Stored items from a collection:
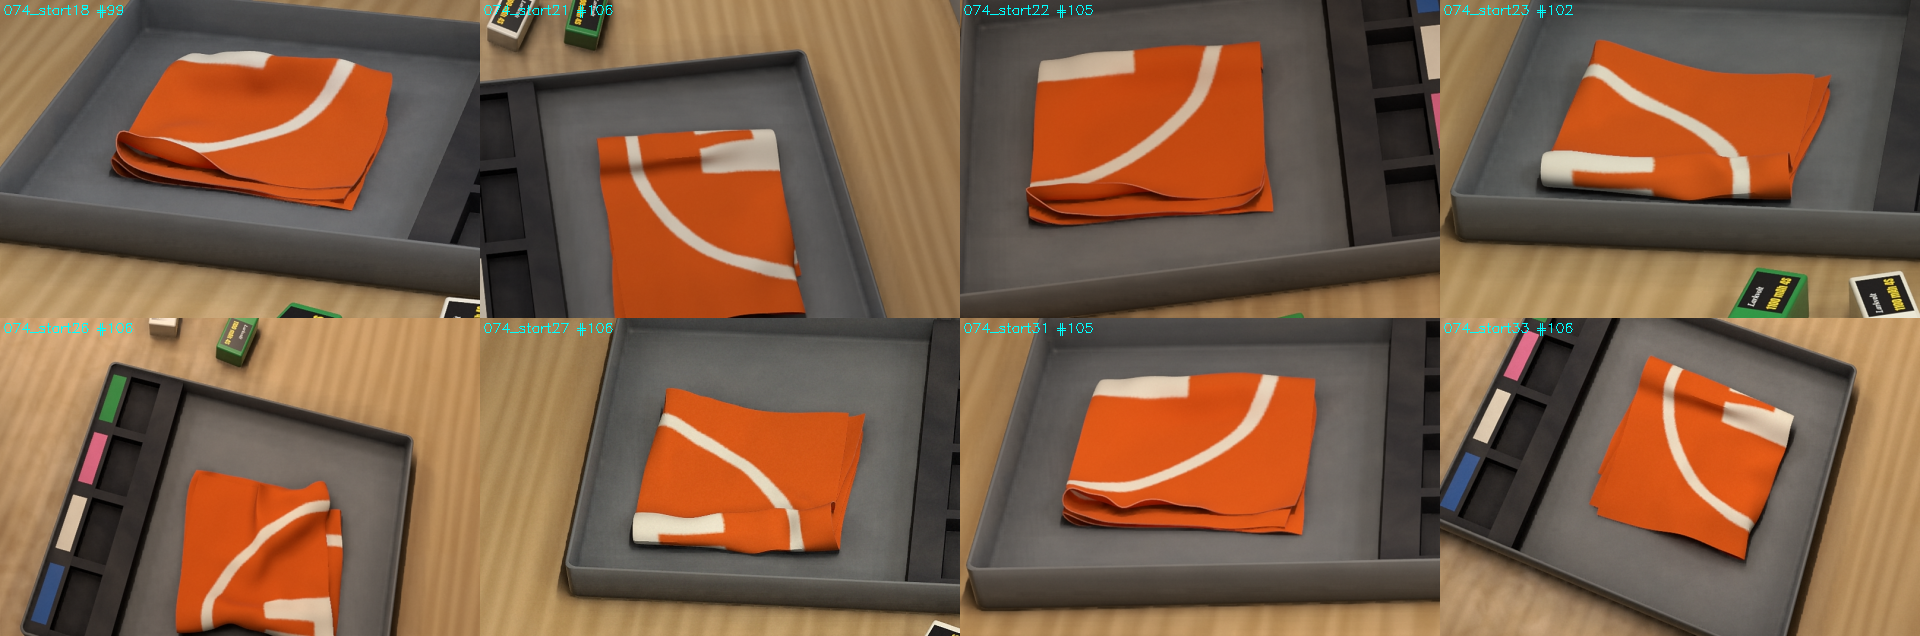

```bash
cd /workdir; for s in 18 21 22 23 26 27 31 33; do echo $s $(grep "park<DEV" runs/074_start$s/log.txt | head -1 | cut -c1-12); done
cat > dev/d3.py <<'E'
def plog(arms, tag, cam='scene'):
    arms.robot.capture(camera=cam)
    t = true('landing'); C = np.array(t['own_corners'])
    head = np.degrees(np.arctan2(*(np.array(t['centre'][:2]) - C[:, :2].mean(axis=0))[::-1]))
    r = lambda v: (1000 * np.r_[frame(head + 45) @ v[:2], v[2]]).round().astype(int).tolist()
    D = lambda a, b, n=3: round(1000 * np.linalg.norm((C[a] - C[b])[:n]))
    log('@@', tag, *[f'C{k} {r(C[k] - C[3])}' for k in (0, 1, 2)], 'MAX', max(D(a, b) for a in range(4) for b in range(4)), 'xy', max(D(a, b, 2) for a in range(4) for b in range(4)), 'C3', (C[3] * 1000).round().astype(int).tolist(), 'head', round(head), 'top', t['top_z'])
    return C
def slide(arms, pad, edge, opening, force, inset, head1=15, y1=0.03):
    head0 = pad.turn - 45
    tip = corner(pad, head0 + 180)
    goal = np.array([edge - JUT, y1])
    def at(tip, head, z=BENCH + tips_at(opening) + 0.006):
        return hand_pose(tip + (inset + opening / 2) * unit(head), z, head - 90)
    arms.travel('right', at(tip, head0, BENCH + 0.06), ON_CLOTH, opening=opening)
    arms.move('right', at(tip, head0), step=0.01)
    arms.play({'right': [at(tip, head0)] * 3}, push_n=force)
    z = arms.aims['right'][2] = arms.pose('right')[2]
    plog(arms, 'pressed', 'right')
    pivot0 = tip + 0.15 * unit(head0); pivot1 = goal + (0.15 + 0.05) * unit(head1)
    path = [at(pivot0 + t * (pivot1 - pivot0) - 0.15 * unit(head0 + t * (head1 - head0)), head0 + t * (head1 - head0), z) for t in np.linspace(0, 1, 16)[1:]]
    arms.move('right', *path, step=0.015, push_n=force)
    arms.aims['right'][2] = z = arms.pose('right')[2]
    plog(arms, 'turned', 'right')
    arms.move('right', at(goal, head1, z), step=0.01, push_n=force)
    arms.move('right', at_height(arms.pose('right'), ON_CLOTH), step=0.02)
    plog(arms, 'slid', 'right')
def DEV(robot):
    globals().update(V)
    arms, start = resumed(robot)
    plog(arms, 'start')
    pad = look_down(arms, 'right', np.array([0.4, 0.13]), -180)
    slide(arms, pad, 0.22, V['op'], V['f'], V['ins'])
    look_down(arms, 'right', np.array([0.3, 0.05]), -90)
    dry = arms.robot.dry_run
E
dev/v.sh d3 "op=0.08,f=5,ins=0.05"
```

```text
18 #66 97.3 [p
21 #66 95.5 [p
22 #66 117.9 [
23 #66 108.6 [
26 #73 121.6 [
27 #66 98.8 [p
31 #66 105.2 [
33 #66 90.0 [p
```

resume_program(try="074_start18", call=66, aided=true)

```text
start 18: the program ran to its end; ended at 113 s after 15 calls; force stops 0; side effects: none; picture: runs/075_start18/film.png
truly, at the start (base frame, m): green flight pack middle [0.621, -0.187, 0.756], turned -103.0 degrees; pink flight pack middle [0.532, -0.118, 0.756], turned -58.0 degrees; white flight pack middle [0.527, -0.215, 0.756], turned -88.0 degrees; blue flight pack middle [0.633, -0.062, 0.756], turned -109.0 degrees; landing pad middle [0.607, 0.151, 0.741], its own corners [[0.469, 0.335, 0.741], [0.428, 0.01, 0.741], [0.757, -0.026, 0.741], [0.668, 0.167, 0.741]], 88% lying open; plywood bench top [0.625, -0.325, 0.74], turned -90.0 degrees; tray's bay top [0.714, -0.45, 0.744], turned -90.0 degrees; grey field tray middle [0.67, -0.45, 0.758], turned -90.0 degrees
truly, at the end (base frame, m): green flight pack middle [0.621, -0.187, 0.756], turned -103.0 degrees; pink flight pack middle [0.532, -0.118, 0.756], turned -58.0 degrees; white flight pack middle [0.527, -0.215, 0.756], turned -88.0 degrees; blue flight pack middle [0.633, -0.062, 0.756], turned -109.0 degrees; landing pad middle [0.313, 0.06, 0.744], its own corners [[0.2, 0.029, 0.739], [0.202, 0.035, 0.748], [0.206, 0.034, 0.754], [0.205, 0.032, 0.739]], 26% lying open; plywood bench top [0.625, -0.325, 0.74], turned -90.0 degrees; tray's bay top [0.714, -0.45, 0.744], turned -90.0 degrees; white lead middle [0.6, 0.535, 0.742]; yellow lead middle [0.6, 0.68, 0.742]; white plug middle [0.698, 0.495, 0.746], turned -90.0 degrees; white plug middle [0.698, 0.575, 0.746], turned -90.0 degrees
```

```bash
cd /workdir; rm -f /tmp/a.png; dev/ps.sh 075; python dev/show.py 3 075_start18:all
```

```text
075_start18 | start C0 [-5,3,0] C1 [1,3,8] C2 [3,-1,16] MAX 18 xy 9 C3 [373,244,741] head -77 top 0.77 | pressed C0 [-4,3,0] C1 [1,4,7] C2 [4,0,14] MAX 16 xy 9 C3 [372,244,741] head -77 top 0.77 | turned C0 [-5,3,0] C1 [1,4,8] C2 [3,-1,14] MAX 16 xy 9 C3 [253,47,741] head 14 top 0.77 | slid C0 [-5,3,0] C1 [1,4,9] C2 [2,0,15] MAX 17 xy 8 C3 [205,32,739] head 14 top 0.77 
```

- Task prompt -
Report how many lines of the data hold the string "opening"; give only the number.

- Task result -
4